12:50 PM Wed, Oct 29, 2008 | | Write the first comment
By Katherine Gregg    Email this author |   Email this entry

PROVIDENCE -- At the rate recession-wary Rhode Islanders are buying Lottery tickets and playing their favorite video slot machines, the state's gambling receipts will fall $11.1 million behind estimates for the year.

State Lottery officials delivered the grim news this morning at a State House meeting of the second and last of this year's official Revenue & Caseload Estimating Conferences.
At their last meeting in May, the revenue estimators -- who include the state budget director and top fiscal advisers to the House and Senate -- anticipated an overall $365.5 million from the sale of traditional Lottery tickets and video-slot play at Twin River and Newport Grand.

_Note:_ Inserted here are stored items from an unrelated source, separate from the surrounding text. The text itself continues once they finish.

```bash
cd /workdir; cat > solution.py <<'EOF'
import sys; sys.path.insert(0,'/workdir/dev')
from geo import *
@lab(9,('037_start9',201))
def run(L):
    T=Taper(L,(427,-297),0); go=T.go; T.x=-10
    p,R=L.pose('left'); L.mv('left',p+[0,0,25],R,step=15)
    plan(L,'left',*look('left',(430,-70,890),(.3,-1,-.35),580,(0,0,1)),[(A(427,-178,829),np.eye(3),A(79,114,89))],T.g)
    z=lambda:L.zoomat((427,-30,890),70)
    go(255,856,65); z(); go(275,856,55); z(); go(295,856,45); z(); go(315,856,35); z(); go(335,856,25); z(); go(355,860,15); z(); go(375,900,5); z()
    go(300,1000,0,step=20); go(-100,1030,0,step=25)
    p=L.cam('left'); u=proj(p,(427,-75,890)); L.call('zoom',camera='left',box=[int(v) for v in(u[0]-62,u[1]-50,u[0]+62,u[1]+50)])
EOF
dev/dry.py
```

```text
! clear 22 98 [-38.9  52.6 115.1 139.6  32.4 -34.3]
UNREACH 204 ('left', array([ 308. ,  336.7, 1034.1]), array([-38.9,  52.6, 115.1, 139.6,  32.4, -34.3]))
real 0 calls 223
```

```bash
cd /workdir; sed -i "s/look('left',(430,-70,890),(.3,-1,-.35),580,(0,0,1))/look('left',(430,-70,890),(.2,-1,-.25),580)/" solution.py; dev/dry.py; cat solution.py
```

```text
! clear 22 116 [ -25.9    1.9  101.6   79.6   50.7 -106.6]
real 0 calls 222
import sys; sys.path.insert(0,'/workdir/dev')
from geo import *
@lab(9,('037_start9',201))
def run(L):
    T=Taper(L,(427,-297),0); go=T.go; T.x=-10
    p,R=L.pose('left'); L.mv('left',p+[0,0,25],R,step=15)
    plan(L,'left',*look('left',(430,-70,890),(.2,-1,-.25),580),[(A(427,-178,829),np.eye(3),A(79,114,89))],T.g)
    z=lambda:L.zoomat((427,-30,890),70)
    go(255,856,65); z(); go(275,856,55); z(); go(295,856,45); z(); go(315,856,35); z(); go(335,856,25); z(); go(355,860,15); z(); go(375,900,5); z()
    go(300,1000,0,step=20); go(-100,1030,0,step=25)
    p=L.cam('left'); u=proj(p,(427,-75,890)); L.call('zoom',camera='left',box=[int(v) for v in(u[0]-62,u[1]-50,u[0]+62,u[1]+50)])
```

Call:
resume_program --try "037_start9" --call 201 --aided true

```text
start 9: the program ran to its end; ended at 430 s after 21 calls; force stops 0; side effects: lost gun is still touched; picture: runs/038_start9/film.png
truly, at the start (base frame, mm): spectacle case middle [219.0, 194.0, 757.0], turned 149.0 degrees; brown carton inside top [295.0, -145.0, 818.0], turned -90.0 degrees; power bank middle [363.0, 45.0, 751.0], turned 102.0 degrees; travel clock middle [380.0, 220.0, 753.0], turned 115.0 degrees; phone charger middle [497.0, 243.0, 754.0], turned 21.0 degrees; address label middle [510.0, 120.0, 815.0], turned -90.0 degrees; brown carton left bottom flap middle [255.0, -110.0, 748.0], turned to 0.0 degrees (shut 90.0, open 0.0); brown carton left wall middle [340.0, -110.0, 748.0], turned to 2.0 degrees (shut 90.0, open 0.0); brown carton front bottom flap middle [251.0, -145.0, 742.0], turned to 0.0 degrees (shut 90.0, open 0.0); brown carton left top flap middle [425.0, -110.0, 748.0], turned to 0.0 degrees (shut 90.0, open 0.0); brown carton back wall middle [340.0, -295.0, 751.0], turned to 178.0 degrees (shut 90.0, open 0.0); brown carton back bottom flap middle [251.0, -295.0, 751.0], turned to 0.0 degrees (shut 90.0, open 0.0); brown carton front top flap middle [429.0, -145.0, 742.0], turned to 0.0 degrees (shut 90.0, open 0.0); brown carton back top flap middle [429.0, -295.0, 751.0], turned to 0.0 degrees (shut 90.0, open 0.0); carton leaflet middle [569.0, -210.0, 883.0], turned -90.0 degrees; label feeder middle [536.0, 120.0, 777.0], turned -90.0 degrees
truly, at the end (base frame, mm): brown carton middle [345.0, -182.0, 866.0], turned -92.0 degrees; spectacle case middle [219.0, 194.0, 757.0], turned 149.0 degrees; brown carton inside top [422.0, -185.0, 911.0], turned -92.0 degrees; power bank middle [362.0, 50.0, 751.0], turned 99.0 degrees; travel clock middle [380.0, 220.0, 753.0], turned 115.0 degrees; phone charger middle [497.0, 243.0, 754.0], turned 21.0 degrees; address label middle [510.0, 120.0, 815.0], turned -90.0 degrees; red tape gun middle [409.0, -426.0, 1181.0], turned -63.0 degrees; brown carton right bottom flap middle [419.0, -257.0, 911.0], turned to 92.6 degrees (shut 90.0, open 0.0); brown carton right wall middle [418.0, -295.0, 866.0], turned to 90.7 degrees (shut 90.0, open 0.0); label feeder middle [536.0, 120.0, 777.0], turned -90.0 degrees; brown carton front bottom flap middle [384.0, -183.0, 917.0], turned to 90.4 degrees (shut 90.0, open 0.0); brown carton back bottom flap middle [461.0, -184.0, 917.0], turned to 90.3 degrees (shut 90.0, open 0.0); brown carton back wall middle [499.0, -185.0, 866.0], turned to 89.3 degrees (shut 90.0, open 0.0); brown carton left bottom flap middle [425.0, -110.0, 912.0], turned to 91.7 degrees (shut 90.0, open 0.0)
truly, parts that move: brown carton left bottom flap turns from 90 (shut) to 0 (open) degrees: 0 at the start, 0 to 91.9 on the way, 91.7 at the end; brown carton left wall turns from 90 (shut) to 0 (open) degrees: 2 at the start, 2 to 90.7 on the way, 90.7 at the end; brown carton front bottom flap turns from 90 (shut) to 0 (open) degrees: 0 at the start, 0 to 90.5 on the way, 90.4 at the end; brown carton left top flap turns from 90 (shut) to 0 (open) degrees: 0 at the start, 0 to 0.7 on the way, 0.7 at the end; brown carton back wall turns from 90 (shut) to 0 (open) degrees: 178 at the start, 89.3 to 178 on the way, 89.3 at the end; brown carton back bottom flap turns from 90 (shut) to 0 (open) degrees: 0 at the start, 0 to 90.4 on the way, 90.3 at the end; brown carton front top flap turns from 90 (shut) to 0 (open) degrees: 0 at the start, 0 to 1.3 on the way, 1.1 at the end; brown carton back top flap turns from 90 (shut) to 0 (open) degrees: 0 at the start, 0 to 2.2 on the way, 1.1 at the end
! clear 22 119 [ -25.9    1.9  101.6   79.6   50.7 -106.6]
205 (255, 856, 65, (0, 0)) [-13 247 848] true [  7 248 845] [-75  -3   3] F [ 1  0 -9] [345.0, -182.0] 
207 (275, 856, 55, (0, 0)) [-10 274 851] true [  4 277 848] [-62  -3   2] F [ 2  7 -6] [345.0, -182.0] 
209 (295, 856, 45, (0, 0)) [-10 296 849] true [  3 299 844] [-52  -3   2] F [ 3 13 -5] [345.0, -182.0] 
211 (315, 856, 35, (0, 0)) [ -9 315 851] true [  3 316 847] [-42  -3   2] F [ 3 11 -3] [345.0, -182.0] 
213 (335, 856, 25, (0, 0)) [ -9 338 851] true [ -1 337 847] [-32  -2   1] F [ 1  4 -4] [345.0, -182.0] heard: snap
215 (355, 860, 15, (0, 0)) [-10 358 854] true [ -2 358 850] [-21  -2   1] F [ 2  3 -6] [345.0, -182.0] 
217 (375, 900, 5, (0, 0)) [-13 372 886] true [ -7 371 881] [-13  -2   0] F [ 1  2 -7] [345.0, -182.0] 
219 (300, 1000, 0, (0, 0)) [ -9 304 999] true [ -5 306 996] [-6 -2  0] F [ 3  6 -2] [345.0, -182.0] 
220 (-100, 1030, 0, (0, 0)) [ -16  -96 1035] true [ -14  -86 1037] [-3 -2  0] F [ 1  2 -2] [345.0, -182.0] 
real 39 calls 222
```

But Rhode Island is now seeing the downturn that is playing out nationwide in the gambling industry. The state's Daily Numbers game was down 2.69 percent during the first three months of the year that began on July 1, compared to the same three-month stretch a year ago; Keno sales were down 7.06 percent; Powerball sales, down 15.14 percent.

There were bright spots, including a 4.96-percent in instant ticket sales, but the video slots at Twin River and Newport Grand that have been the big-moneymakers also trailed last year's collections during a comparable period by 0.19 percent. While recent renovations moved players from one location to another at Newport Grand, they said the investments have not boosted business.

Were these trends to continue, Lottery director Gerald Aubin and CFO Dan Sarro said the Lottery's contribution to state coffers would be closer to $354.4 million, than the projected $365.5 million.

In most years, the Lottery has been a reliable and growing contributor to the state treasury. State gambling revenue from the Lottery has increased steadily from $249 million in 2003, to $281.1 million in 2004, to $307.6 million in 2005, to $323.9 million in 2006, to $320.9 million in 2007 to $354.3 million in the 2008 budget year, which ended on June 30. The exception in 2007 was due to major construction and renovations that disrupted business at the former Lincoln Park as its new owners created Twin River, which is now struggling financially.

The revenue estimators have several more days of meetings before they try to reach a consensus on this latest run of grim financial news means for the state's bottom line. The state started the year with $33.6 million deficit, attributed to over-spending the prior year. Overall, revenue fell another $25 million to $33 million short of expectations during the first quarter of this fiscal year. State officials have not yet said how they expect to pay the state's potential $10 million share of a settlement with Station Fire victims.

The governor's office suggested recently that the state might be $100 million or more in the hole only three months into the new budget year.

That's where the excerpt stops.